I’m smart, cunning, and understated. I don’t actually tell anyone we’re dating. I just keep going to Principal Prichard’s office, and he always opens the door because whatever we are—he likes it.

He likes it a whole freaking lot.

Halfway through my journey down the hallway, I decide to cut myself some slack and ditch my last two periods. They’re electives, anyway. Fifteen minutes later, I park my cherry-red convertible BMW by the patio fountain in front of my house and head straight upstairs to the shower. I need to wash my hair and look presentable for dinner, during which I will feign shock when my parents tell me that Penn will be staying with us. If Mom can even convince him to live under the same roof as me. Then I’ll corner the bastard and lay down the rules. Guilty or not, I run this show. Mom’s Rover is nowhere in sight, which means the house is empty. Tiptoeing in, I confirm the coast is clear, then head to the bathroom. I dump my white mini skirt on the floor and let my baby blue cropped shirt follow suit. My phone lights up on the marble counter.

Blythe: Ditching school on the first day? #savage

Gus: Nice of you to stand up for the Scully kid. Wanna slum it up with a hood rat? How about try one who’s not TAKEN.

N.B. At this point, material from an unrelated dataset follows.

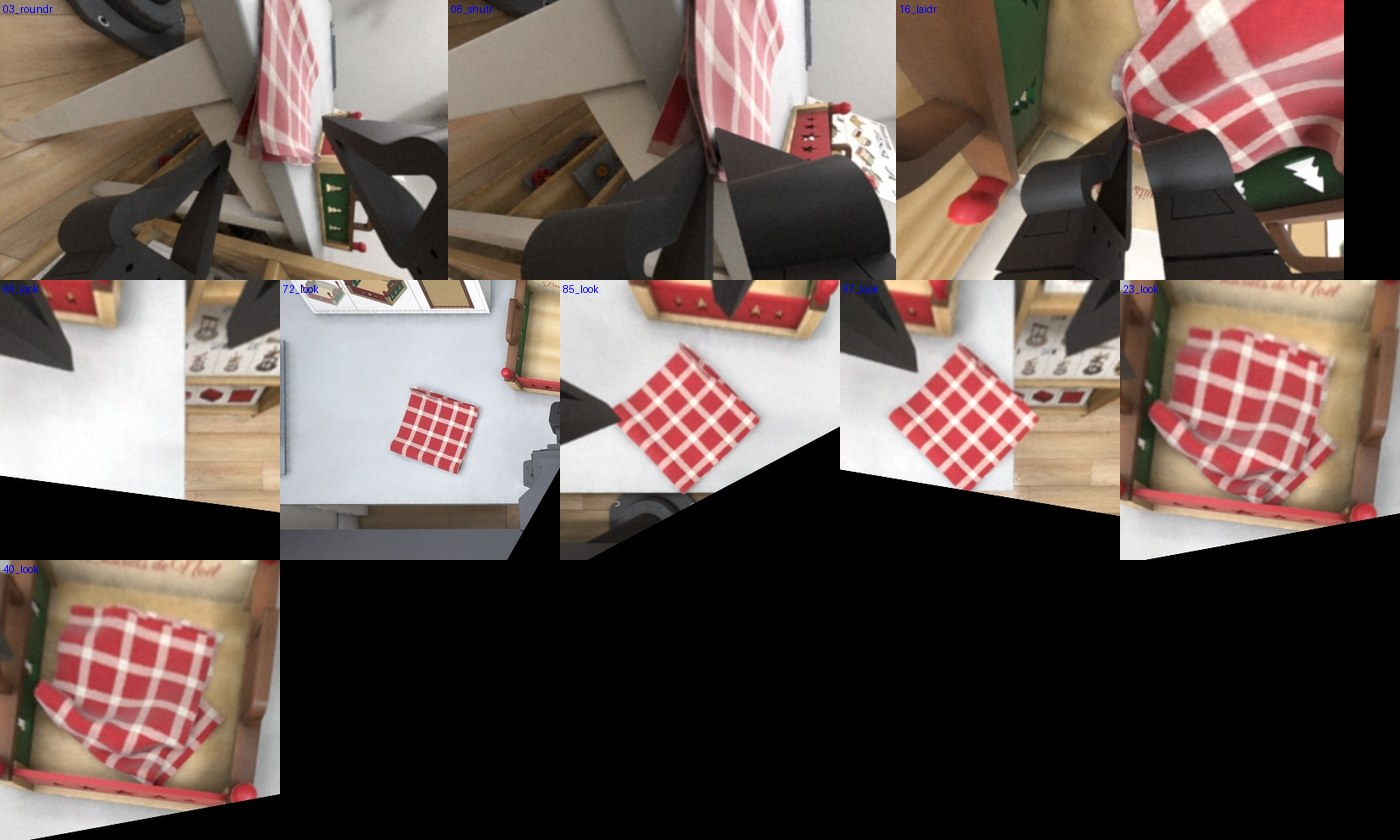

Esme: Dude, your thighs look hella thick in that skirt. I know you’re a base, but there’s a limit. Abort mission or abort tacos. Your pick. :/

The hot water soothes the past twenty-four hours as it hits my body from four different showerheads. I tilt my head back, close my eyes, and moan. I can handle Penn. I’m the goddamn queen of All Saints High, and he’s just another random from Las Juntas. Whatever happened between us is water under the bridge.

The kind I can’t let drown me.

I step out of the shower to stand on the bathroom rug. I left my pink towel on the floor by the counter next to the door yesterday. I tramp toward it, dripping water, as the door swings open.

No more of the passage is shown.